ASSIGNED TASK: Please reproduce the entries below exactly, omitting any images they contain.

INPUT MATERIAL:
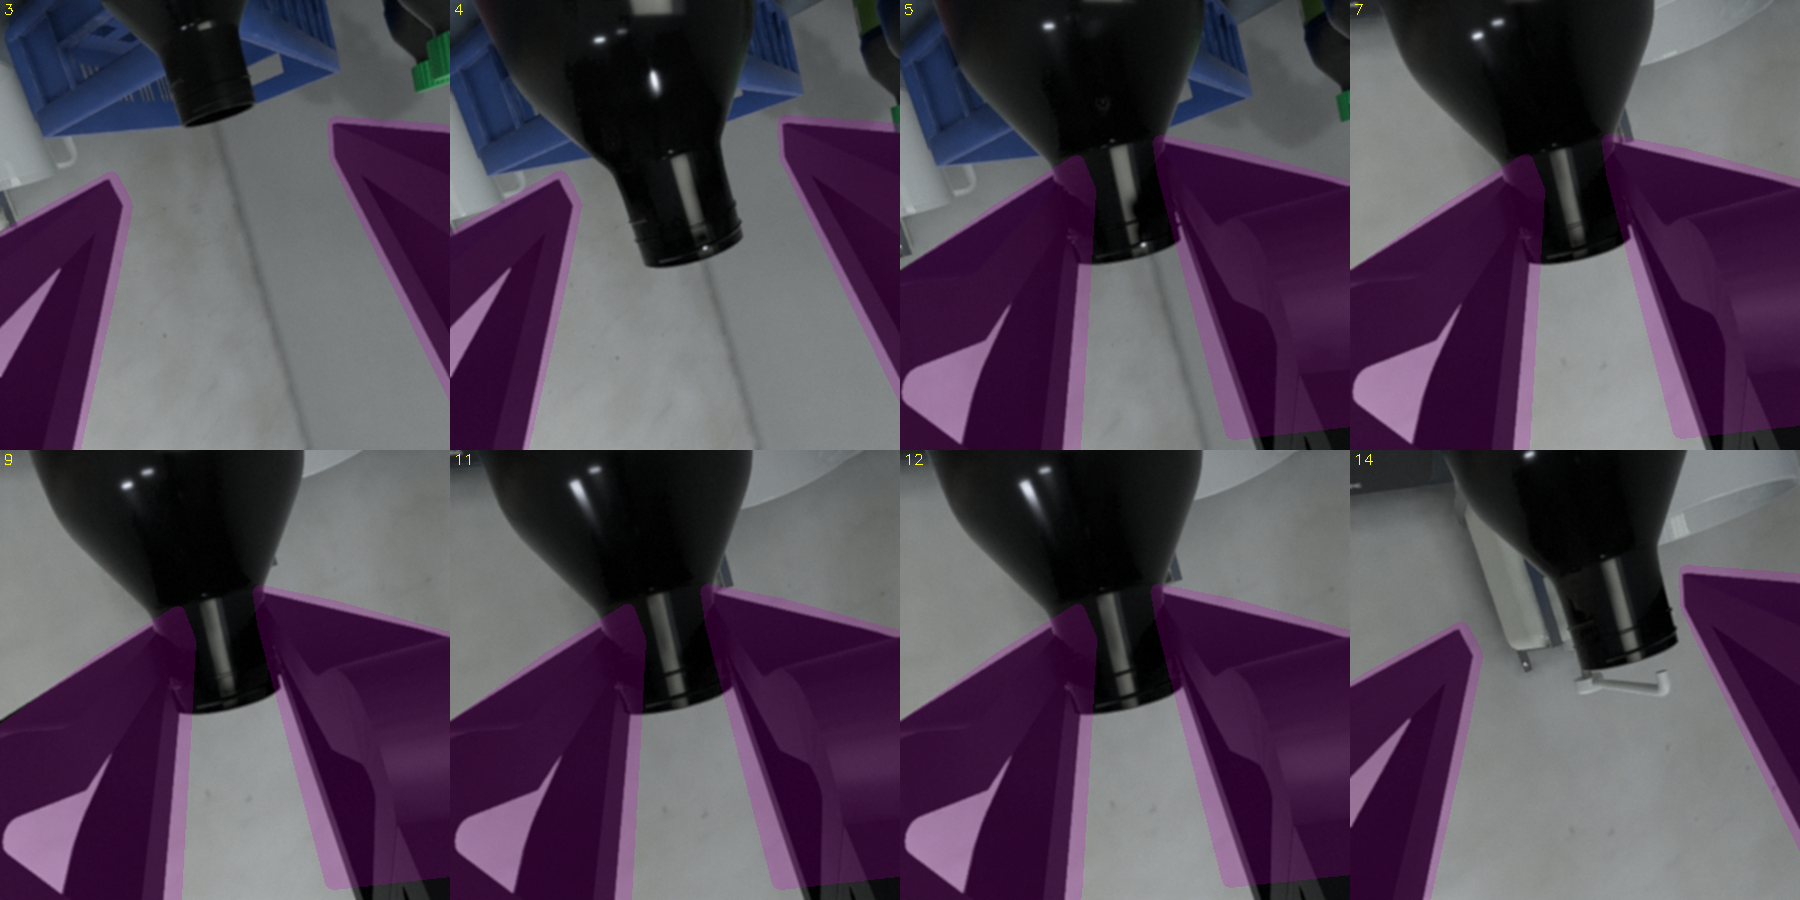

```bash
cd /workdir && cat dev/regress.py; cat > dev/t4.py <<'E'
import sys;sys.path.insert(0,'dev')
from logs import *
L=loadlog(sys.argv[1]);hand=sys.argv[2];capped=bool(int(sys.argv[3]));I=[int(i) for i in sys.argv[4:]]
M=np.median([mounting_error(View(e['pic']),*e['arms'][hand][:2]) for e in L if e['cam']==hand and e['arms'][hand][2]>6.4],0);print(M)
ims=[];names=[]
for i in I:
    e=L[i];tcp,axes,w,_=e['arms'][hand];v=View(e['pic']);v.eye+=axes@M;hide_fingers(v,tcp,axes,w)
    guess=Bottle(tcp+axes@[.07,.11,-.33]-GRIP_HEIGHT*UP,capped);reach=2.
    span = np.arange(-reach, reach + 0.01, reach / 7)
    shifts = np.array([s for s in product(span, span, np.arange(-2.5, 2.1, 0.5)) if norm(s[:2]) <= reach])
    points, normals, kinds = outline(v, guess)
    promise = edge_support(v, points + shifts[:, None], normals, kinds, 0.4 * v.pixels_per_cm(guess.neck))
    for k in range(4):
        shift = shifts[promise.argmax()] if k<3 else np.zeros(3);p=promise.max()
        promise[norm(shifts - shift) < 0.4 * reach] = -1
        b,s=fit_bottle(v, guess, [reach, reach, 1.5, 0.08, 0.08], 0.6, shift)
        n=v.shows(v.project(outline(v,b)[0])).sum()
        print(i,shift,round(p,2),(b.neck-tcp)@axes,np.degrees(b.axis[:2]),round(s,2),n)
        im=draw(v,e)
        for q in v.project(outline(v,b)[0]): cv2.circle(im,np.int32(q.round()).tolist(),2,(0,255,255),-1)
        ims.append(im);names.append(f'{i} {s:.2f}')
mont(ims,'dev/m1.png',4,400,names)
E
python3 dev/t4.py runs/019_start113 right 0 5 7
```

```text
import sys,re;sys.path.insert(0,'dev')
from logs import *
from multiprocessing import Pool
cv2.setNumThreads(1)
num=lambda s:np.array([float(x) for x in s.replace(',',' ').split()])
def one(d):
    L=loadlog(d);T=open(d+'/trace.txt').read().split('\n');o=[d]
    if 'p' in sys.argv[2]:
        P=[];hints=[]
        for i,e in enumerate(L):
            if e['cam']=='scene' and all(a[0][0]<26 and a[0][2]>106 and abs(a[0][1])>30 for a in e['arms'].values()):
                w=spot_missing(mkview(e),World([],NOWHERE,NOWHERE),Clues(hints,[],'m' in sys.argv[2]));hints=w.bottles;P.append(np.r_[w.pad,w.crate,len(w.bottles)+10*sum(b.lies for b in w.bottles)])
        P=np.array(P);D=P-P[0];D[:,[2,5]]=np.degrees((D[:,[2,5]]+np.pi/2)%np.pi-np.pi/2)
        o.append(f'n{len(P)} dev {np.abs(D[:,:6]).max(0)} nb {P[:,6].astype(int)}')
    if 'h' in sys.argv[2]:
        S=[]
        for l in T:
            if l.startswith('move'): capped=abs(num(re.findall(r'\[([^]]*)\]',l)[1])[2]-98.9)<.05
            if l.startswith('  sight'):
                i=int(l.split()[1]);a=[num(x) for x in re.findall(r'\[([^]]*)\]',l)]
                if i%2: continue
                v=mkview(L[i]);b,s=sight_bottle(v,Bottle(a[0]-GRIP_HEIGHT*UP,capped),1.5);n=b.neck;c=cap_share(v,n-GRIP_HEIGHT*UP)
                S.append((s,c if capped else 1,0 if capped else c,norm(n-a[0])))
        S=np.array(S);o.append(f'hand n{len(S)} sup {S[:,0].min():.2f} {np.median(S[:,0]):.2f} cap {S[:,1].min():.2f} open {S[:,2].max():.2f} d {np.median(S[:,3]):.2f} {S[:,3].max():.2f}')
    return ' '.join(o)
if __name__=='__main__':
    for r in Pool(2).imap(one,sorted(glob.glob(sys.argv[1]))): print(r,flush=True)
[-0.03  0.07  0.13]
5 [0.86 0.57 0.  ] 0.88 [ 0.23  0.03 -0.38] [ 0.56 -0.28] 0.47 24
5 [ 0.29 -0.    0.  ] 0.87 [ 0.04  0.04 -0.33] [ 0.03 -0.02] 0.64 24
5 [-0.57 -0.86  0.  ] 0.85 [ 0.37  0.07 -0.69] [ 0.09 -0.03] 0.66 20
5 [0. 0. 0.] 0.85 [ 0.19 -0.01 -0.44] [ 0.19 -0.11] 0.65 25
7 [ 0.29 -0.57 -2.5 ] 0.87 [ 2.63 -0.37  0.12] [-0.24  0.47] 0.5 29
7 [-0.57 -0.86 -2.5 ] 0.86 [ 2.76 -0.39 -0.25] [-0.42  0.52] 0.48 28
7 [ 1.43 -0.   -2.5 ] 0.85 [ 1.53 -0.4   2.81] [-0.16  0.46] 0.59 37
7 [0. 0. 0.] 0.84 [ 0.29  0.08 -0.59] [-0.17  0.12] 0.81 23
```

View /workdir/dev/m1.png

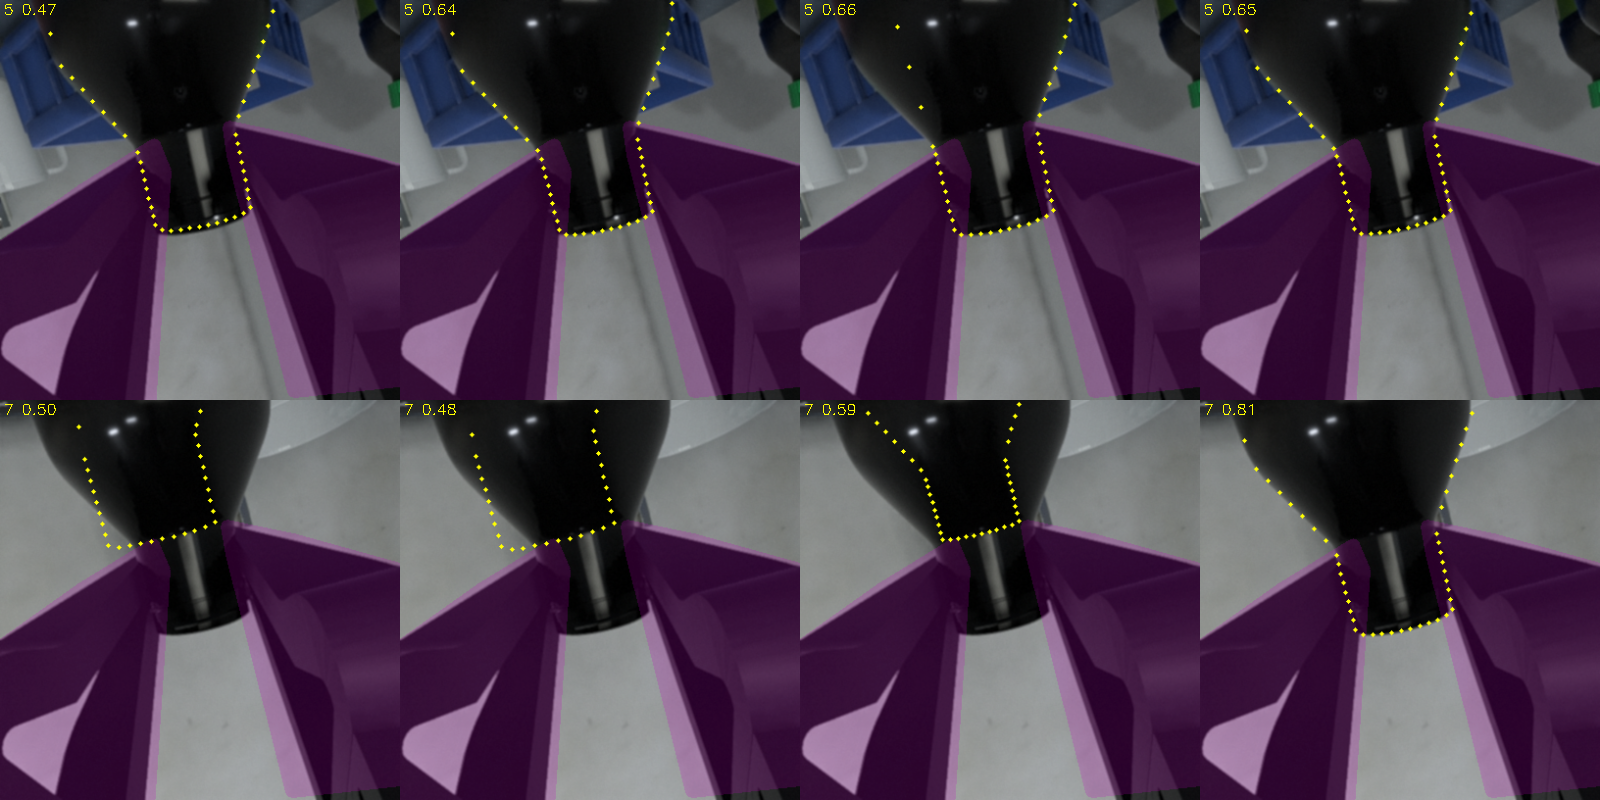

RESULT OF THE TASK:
```bash
cd /workdir && cat dev/regress.py; cat > dev/t4.py <<'E'
import sys;sys.path.insert(0,'dev')
from logs import *
L=loadlog(sys.argv[1]);hand=sys.argv[2];capped=bool(int(sys.argv[3]));I=[int(i) for i in sys.argv[4:]]
M=np.median([mounting_error(View(e['pic']),*e['arms'][hand][:2]) for e in L if e['cam']==hand and e['arms'][hand][2]>6.4],0);print(M)
ims=[];names=[]
for i in I:
    e=L[i];tcp,axes,w,_=e['arms'][hand];v=View(e['pic']);v.eye+=axes@M;hide_fingers(v,tcp,axes,w)
    guess=Bottle(tcp+axes@[.07,.11,-.33]-GRIP_HEIGHT*UP,capped);reach=2.
    span = np.arange(-reach, reach + 0.01, reach / 7)
    shifts = np.array([s for s in product(span, span, np.arange(-2.5, 2.1, 0.5)) if norm(s[:2]) <= reach])
    points, normals, kinds = outline(v, guess)
    promise = edge_support(v, points + shifts[:, None], normals, kinds, 0.4 * v.pixels_per_cm(guess.neck))
    for k in range(4):
        shift = shifts[promise.argmax()] if k<3 else np.zeros(3);p=promise.max()
        promise[norm(shifts - shift) < 0.4 * reach] = -1
        b,s=fit_bottle(v, guess, [reach, reach, 1.5, 0.08, 0.08], 0.6, shift)
        n=v.shows(v.project(outline(v,b)[0])).sum()
        print(i,shift,round(p,2),(b.neck-tcp)@axes,np.degrees(b.axis[:2]),round(s,2),n)
        im=draw(v,e)
        for q in v.project(outline(v,b)[0]): cv2.circle(im,np.int32(q.round()).tolist(),2,(0,255,255),-1)
        ims.append(im);names.append(f'{i} {s:.2f}')
mont(ims,'dev/m1.png',4,400,names)
E
python3 dev/t4.py runs/019_start113 right 0 5 7
```

```text
import sys,re;sys.path.insert(0,'dev')
from logs import *
from multiprocessing import Pool
cv2.setNumThreads(1)
num=lambda s:np.array([float(x) for x in s.replace(',',' ').split()])
def one(d):
    L=loadlog(d);T=open(d+'/trace.txt').read().split('\n');o=[d]
    if 'p' in sys.argv[2]:
        P=[];hints=[]
        for i,e in enumerate(L):
            if e['cam']=='scene' and all(a[0][0]<26 and a[0][2]>106 and abs(a[0][1])>30 for a in e['arms'].values()):
                w=spot_missing(mkview(e),World([],NOWHERE,NOWHERE),Clues(hints,[],'m' in sys.argv[2]));hints=w.bottles;P.append(np.r_[w.pad,w.crate,len(w.bottles)+10*sum(b.lies for b in w.bottles)])
        P=np.array(P);D=P-P[0];D[:,[2,5]]=np.degrees((D[:,[2,5]]+np.pi/2)%np.pi-np.pi/2)
        o.append(f'n{len(P)} dev {np.abs(D[:,:6]).max(0)} nb {P[:,6].astype(int)}')
    if 'h' in sys.argv[2]:
        S=[]
        for l in T:
            if l.startswith('move'): capped=abs(num(re.findall(r'\[([^]]*)\]',l)[1])[2]-98.9)<.05
            if l.startswith('  sight'):
                i=int(l.split()[1]);a=[num(x) for x in re.findall(r'\[([^]]*)\]',l)]
                if i%2: continue
                v=mkview(L[i]);b,s=sight_bottle(v,Bottle(a[0]-GRIP_HEIGHT*UP,capped),1.5);n=b.neck;c=cap_share(v,n-GRIP_HEIGHT*UP)
                S.append((s,c if capped else 1,0 if capped else c,norm(n-a[0])))
        S=np.array(S);o.append(f'hand n{len(S)} sup {S[:,0].min():.2f} {np.median(S[:,0]):.2f} cap {S[:,1].min():.2f} open {S[:,2].max():.2f} d {np.median(S[:,3]):.2f} {S[:,3].max():.2f}')
    return ' '.join(o)
if __name__=='__main__':
    for r in Pool(2).imap(one,sorted(glob.glob(sys.argv[1]))): print(r,flush=True)
[-0.03  0.07  0.13]
5 [0.86 0.57 0.  ] 0.88 [ 0.23  0.03 -0.38] [ 0.56 -0.28] 0.47 24
5 [ 0.29 -0.    0.  ] 0.87 [ 0.04  0.04 -0.33] [ 0.03 -0.02] 0.64 24
5 [-0.57 -0.86  0.  ] 0.85 [ 0.37  0.07 -0.69] [ 0.09 -0.03] 0.66 20
5 [0. 0. 0.] 0.85 [ 0.19 -0.01 -0.44] [ 0.19 -0.11] 0.65 25
7 [ 0.29 -0.57 -2.5 ] 0.87 [ 2.63 -0.37  0.12] [-0.24  0.47] 0.5 29
7 [-0.57 -0.86 -2.5 ] 0.86 [ 2.76 -0.39 -0.25] [-0.42  0.52] 0.48 28
7 [ 1.43 -0.   -2.5 ] 0.85 [ 1.53 -0.4   2.81] [-0.16  0.46] 0.59 37
7 [0. 0. 0.] 0.84 [ 0.29  0.08 -0.59] [-0.17  0.12] 0.81 23
```

View /workdir/dev/m1.png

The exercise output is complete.